Should you be skeptical of a claim that I drew the number 4 out of a hat containing 100 numbers? The probability of this is low (1/100), right? But that factoid alone should not warrant skepticism. Especially since me drawing any number has 1 to 100 odds.

If someone claimed that the RNG returned a sequence of numbers that did not appear, to my eyes, randomly selected (i.e. it looks like a series generated through some form of intelligence) then yes, that would give me pause. Because it goes against my understanding of nature.

However, I don’t have to compute probability to reach this conclusion because the mathematical probability of getting those numbers is actually no different had the sequence been truely random. In other words, skepticism comes from my awareness of the world (common sense) and not math.

Now if your sequence doesn’t strike me as being “unrandom”, then I have no reason to doubt you. It sounds plausible because it doesn’t go against my worldview. Probability has nothing to do with it.

This does really baffle me. I imagine you pulling a number out of a hat, looking at it, saying, “I drew a 4,” and folks shouting, “Bullshit, you lying whore!”

Why?

If you want to be skeptical of ywtf’s claim, then have at it. If you want to demand additional corroborating evidence before you’re satisfied that she drew a 4, good for you!

But if you believe the hat has 99 4’s and one 17 in it, and she says she drew a 4, wouldn’t you also want corroboration, if the number she drew had some impact on the world (let’s say, if she drew a 4, it’d send three guys to prison for a long time)? Assuming that you’ve got the resources to achieve corroboration, why would you demand more corroboration in the first case than the second?

Nobody’s objecting to the calls for corroboration. Folks are objecting to saying that the call for corroboration should be affected by the rarity of the claim, when the claim happens on an annual basis.

Daniel

Veggimite reply to my query really baffled me.

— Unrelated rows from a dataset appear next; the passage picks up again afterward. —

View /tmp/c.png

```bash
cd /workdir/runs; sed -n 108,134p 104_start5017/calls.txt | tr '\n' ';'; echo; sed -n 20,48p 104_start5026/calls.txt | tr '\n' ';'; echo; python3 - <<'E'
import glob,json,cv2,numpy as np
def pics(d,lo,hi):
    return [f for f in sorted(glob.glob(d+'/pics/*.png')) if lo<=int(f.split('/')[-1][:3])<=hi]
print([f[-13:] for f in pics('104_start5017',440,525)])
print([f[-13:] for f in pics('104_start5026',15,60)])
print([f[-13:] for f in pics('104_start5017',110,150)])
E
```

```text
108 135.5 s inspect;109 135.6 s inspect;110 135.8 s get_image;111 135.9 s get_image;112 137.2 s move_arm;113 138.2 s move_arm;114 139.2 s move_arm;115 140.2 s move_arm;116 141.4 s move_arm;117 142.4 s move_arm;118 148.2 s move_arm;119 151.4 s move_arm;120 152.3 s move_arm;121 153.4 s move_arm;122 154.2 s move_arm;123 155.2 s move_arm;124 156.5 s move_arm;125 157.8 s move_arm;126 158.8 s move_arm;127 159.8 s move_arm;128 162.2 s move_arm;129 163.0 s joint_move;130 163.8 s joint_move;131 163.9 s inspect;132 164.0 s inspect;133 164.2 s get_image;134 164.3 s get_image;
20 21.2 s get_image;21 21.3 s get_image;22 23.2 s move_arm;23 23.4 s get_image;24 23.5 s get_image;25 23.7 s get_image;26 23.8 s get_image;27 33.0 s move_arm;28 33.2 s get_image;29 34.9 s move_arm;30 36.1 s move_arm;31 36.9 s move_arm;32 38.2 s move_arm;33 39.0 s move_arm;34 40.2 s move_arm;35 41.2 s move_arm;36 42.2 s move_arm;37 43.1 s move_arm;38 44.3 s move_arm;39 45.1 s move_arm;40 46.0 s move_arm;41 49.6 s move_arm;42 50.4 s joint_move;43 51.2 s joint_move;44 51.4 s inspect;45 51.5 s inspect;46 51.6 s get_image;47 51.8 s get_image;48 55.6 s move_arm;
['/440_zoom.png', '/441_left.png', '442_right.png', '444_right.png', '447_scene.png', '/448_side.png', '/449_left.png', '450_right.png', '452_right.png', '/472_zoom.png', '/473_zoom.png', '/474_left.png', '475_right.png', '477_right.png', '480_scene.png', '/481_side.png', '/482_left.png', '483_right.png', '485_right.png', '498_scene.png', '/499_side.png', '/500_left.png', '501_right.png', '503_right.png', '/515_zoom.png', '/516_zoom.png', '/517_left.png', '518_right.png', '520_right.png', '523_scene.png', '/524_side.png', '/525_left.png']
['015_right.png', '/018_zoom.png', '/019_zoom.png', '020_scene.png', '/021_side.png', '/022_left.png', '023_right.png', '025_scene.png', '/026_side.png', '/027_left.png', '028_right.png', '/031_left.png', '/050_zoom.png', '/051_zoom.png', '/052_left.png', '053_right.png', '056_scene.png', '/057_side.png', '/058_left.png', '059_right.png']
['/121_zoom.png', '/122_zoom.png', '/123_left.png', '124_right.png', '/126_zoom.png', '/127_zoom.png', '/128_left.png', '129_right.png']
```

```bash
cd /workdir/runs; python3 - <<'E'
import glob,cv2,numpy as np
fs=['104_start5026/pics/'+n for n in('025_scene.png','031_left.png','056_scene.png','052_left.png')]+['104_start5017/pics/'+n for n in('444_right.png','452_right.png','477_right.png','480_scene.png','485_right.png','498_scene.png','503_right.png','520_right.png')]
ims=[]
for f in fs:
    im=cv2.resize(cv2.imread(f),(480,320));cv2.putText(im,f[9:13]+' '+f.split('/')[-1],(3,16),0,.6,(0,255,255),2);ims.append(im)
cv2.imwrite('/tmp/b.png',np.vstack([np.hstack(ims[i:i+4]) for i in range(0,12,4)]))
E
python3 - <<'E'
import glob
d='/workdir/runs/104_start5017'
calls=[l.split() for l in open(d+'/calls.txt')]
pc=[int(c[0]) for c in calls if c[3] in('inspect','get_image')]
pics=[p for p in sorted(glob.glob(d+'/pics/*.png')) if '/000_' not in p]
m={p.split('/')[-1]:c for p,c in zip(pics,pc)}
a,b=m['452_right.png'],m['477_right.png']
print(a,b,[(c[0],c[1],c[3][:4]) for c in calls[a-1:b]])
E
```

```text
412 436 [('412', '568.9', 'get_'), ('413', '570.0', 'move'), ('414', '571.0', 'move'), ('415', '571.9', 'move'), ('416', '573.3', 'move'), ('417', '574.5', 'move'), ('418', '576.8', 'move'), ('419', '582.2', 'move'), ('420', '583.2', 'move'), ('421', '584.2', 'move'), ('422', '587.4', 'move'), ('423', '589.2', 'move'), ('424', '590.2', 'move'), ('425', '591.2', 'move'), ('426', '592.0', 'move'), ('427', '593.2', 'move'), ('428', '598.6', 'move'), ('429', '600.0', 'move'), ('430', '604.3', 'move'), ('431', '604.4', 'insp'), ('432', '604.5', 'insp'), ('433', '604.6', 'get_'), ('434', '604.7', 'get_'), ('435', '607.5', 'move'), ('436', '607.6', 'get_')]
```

If his justification for not believing a claim about a RNG is simply like “I need to see evidence before believing anything” then that’s acceptable.

But he didn’t say that.

He said this:

Its the kind of logic that makes android’s cry.

The random number generator was my hypothetical. In my hypothetical, I said this:

So that’s a given. (I believe at the time we were talking about sixteen numbers.)

The odds are the same for any sequence of sixteen numbers between 0-99. Unbelievably slim.

And yet we know before the numbers are generated that one sequence of sixteen numbers will beat the odds.

The series of numbers will be generated on live television at the Oscars with VegemiteMoose, YWTF, LHoD, Roger Penrose, Cecil, and Tomndebb in attendance as witnesses and participants. Each of them will contribute one number. VegemiteMoose will get to choose the order and place in which people will insert numbers. The other numbers will be generated by the random number generator.

The sequence of sixteen will prevail in a parallel universe if something goes wrong in this one.